Six years after the Hutton Report brought BBC journalism to its knees, Alastair Campbell’s testimony to the Iraq Inquiry sounded as convincing as Afghan president Hamid Karzai’s summer election victory.
Campbell said: “I defend every single word of the dossier, I defend every single part of the process.”
He even refused to show a shred of contrition for the Prime Minister’s statement in the foreword to the September 2002 report that he believed that what the intelligence “has established beyond doubt is that Saddam has continued to produce chemical and biological weapons” and that he was “in no doubt that the threat is serious and current”.

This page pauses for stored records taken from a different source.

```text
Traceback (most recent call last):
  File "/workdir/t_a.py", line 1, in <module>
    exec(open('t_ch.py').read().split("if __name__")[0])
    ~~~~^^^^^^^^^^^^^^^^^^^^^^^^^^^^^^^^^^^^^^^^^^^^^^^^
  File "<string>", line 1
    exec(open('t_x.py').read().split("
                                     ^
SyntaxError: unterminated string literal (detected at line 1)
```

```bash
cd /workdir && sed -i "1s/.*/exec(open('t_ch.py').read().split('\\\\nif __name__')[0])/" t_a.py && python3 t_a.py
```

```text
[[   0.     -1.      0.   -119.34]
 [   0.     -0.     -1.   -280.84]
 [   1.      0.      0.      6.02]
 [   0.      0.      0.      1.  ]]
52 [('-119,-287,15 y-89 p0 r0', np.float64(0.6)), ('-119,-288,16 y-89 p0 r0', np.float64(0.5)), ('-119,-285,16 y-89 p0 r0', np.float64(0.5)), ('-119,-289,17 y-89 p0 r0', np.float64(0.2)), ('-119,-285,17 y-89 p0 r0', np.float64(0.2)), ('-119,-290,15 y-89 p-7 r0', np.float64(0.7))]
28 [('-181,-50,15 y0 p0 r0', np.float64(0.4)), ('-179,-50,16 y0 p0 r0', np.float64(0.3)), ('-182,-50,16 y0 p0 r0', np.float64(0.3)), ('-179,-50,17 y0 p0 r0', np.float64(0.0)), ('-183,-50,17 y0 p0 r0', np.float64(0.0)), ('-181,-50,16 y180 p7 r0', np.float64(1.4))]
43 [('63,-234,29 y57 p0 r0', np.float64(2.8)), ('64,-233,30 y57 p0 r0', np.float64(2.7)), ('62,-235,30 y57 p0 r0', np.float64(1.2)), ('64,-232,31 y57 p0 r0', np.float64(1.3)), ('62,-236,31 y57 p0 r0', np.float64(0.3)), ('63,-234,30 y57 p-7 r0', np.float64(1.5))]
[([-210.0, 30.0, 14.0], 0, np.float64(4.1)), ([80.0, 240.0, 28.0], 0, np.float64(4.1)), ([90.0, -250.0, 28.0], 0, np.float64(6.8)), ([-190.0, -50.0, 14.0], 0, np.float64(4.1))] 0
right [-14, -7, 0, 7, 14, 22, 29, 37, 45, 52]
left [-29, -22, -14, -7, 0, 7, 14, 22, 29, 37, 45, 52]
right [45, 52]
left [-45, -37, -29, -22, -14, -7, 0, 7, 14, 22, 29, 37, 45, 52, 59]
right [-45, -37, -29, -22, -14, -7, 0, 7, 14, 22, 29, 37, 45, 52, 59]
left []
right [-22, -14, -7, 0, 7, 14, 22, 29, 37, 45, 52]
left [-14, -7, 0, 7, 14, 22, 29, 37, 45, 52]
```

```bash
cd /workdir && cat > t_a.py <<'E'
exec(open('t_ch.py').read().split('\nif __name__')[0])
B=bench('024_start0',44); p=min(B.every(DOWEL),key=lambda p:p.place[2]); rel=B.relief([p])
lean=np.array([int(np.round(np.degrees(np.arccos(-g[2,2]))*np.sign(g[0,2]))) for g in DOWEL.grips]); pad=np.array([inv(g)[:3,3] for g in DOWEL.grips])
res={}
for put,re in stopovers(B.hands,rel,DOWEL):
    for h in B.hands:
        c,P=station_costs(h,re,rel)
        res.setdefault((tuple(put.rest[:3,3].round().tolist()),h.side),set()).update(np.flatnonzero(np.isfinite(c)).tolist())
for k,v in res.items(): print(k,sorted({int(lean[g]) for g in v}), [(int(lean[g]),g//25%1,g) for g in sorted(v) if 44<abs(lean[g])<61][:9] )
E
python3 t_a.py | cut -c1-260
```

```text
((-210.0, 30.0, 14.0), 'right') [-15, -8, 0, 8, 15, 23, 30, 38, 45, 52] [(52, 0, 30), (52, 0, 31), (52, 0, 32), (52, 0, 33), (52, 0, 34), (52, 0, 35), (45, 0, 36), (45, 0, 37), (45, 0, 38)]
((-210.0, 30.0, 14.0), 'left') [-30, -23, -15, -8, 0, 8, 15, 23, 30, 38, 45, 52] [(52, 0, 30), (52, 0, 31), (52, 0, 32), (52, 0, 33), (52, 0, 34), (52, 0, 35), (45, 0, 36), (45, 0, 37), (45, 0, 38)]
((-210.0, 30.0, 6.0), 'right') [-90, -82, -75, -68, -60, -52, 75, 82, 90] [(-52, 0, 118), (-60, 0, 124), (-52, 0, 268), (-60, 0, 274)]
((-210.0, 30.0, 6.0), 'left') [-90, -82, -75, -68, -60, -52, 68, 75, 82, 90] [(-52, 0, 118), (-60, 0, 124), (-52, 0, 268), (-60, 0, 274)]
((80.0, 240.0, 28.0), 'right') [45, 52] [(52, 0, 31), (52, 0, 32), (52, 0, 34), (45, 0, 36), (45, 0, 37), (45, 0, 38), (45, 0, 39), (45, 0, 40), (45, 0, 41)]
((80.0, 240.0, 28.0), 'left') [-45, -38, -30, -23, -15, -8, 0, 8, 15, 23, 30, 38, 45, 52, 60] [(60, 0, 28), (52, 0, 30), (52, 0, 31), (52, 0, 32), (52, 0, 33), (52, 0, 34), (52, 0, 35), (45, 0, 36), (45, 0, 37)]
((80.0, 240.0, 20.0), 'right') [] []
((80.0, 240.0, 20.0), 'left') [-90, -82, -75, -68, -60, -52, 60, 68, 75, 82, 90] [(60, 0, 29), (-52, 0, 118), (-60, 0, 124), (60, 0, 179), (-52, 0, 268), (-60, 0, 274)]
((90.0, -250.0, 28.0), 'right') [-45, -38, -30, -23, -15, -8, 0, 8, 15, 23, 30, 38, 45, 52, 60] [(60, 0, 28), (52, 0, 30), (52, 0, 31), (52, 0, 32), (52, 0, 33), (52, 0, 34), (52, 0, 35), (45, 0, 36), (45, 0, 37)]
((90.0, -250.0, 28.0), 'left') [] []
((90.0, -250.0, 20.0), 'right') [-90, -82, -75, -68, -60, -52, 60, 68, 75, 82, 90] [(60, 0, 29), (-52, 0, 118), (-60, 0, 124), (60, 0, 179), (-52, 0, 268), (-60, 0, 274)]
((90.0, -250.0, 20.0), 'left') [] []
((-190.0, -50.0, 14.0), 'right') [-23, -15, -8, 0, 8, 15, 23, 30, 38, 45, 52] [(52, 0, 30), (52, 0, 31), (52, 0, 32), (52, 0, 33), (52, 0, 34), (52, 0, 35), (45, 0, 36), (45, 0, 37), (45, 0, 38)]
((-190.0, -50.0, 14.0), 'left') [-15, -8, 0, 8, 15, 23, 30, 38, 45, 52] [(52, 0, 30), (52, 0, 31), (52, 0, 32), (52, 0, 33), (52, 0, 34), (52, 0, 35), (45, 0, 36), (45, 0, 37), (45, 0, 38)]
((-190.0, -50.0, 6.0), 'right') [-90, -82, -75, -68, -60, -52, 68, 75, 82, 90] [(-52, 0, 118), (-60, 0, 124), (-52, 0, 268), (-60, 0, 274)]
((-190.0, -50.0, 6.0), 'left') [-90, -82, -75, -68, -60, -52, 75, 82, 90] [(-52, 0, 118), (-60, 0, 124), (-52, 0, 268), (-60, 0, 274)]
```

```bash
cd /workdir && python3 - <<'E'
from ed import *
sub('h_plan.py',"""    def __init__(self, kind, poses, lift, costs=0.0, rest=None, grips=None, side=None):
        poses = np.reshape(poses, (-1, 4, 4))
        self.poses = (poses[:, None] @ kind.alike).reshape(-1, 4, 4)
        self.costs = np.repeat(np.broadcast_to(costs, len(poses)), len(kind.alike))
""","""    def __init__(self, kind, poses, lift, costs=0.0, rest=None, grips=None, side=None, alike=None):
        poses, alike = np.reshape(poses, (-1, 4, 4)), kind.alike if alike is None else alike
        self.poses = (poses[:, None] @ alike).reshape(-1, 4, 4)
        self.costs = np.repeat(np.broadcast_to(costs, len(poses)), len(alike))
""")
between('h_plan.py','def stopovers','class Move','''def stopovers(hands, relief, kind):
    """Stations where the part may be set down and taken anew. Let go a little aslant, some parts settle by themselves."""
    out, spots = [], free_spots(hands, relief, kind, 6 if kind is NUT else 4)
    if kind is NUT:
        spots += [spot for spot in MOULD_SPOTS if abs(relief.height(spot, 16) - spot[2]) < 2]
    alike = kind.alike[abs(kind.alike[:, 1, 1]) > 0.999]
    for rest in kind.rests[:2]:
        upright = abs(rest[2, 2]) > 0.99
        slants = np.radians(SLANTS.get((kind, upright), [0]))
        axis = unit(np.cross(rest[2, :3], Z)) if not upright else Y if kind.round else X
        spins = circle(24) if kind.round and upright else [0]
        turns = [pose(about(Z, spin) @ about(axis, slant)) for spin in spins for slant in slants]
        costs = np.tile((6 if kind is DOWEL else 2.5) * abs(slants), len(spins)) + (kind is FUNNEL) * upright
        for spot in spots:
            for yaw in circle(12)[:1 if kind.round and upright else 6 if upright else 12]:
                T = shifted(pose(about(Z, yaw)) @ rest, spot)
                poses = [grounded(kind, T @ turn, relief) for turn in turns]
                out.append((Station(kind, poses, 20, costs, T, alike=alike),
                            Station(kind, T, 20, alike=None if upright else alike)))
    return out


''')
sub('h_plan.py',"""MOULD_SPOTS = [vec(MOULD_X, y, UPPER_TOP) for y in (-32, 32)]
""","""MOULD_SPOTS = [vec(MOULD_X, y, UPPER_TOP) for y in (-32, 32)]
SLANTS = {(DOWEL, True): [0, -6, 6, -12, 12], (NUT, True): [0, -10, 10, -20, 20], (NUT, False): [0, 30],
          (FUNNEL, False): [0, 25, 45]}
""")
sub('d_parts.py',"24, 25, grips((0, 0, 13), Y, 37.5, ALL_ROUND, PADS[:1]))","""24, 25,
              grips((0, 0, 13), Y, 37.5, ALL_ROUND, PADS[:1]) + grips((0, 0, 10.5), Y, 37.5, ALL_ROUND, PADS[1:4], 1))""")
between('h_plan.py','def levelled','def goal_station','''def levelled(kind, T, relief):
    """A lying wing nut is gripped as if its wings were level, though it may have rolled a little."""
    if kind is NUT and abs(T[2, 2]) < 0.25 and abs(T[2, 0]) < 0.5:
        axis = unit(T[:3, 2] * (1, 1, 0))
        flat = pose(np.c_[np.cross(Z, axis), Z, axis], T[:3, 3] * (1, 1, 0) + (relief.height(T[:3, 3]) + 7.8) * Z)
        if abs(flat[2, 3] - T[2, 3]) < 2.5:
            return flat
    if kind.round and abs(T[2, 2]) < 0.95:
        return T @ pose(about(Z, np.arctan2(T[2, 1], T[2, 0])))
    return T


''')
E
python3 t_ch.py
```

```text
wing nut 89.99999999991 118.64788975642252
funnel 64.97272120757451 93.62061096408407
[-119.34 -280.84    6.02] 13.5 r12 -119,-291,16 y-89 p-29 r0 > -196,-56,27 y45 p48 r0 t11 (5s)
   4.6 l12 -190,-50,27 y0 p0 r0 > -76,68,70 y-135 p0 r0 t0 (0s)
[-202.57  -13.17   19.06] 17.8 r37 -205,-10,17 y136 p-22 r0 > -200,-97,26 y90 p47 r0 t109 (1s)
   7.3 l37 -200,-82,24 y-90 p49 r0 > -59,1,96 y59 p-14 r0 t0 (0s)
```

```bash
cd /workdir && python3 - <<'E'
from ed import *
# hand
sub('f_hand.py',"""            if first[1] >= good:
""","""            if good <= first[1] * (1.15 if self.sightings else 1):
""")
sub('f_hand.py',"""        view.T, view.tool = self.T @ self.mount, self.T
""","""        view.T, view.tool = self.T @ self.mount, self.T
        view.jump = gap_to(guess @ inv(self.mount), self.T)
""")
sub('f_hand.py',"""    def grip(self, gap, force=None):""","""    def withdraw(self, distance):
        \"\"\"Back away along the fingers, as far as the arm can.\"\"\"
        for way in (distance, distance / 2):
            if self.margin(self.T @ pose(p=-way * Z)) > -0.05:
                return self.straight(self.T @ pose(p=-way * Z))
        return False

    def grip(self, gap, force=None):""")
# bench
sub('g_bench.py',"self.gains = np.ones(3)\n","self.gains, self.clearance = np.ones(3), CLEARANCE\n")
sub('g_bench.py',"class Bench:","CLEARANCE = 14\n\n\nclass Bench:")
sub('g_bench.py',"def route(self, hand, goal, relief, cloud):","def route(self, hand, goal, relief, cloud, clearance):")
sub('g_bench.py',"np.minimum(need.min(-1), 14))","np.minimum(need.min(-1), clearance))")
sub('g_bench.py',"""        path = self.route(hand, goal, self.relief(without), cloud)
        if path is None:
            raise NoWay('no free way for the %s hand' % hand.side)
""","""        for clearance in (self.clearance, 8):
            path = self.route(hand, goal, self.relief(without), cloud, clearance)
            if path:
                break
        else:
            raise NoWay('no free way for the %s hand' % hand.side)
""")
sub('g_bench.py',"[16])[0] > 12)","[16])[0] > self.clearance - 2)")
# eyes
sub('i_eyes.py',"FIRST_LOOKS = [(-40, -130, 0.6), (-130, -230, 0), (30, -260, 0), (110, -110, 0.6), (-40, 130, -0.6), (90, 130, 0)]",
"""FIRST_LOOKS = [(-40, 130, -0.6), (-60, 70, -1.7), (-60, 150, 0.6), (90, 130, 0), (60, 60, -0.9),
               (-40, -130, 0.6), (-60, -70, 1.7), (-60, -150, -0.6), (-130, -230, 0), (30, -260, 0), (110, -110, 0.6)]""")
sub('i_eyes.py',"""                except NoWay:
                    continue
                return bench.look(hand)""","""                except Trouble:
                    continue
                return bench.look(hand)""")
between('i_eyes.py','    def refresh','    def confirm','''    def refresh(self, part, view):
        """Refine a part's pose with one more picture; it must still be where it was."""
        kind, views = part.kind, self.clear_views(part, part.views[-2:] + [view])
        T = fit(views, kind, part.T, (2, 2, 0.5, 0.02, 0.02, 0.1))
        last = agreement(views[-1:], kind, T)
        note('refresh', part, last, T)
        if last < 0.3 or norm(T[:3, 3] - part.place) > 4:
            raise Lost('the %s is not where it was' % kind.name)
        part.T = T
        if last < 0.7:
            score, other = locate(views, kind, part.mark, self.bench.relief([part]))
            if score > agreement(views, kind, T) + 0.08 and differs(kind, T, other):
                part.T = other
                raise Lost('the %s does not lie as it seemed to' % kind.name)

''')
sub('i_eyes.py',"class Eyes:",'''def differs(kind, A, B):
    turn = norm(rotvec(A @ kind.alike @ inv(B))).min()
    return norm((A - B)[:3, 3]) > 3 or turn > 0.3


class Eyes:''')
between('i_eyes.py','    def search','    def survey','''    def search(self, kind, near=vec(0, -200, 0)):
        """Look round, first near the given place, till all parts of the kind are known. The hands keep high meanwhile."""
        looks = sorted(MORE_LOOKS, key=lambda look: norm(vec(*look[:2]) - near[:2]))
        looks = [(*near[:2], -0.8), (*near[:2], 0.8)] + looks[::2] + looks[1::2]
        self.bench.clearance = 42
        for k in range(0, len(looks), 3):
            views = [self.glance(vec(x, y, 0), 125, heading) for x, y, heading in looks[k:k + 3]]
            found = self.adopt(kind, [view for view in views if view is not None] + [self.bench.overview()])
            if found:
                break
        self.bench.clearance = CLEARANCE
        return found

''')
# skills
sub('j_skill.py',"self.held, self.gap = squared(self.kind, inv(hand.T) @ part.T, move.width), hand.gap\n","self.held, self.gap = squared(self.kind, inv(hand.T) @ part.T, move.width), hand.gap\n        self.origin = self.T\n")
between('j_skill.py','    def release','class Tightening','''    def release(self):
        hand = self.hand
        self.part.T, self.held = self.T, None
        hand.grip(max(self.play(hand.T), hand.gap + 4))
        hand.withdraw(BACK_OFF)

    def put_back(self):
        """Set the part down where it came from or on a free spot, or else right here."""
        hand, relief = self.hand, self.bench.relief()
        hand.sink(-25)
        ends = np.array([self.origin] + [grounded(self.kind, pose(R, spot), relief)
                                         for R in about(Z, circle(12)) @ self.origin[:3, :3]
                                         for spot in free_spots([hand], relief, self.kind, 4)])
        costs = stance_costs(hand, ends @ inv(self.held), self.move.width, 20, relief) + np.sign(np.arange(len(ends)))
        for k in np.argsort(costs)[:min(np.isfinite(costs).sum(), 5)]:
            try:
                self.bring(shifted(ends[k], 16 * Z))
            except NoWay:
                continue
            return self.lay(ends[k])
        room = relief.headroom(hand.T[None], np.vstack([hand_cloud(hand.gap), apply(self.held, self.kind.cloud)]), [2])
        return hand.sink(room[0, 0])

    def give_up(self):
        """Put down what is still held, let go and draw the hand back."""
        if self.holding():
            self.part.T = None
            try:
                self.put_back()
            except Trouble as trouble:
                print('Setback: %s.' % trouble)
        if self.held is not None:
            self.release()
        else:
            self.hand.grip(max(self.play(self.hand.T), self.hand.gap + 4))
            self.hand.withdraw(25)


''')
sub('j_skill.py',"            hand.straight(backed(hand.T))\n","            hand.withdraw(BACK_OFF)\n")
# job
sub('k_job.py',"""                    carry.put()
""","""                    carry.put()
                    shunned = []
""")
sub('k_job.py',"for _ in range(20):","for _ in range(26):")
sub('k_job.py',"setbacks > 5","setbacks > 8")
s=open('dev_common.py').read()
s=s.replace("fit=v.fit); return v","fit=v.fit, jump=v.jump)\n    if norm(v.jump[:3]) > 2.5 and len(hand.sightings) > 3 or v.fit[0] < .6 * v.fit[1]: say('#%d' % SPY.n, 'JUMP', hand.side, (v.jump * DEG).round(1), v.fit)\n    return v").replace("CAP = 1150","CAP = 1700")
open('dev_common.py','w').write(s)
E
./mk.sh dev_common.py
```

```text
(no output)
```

Whilst being grilled about the wording of the dossier, Campbell told the inquiry: “I don’t think we would be having this exchange if it was not for the controversy that subsequently existed.”
That last sentence in itself is justification for Andrew Gilligan’s 6.07am Today Programme broadcast of May 2003.
Campbell insisted in his evidence today that no-one at Number Ten had any involvement in “sexing up” the dossier, as Gilligan suggested.
And he condemned the way the media still portrays the Hutton Report, which cleared him and broadly condemned Gilligan, as a whitewash.
But isn’t it a plain fact that Blair did exagerrate the case for war by saying that the WMD issue was beyond doubt? Obviously it wasn’t. And as one of the inquiry members said today, intelligence is – by definition – never beyond doubt.
Gilligan made mistakes – he took sparse notes of his crucial conversation with Dr David Kelly and admits the phrasing of his report was misleading.
If Campbell could own up to mistakes on his side too he might help repair the breakdown in trust between government and media that the whole dossier episode caused.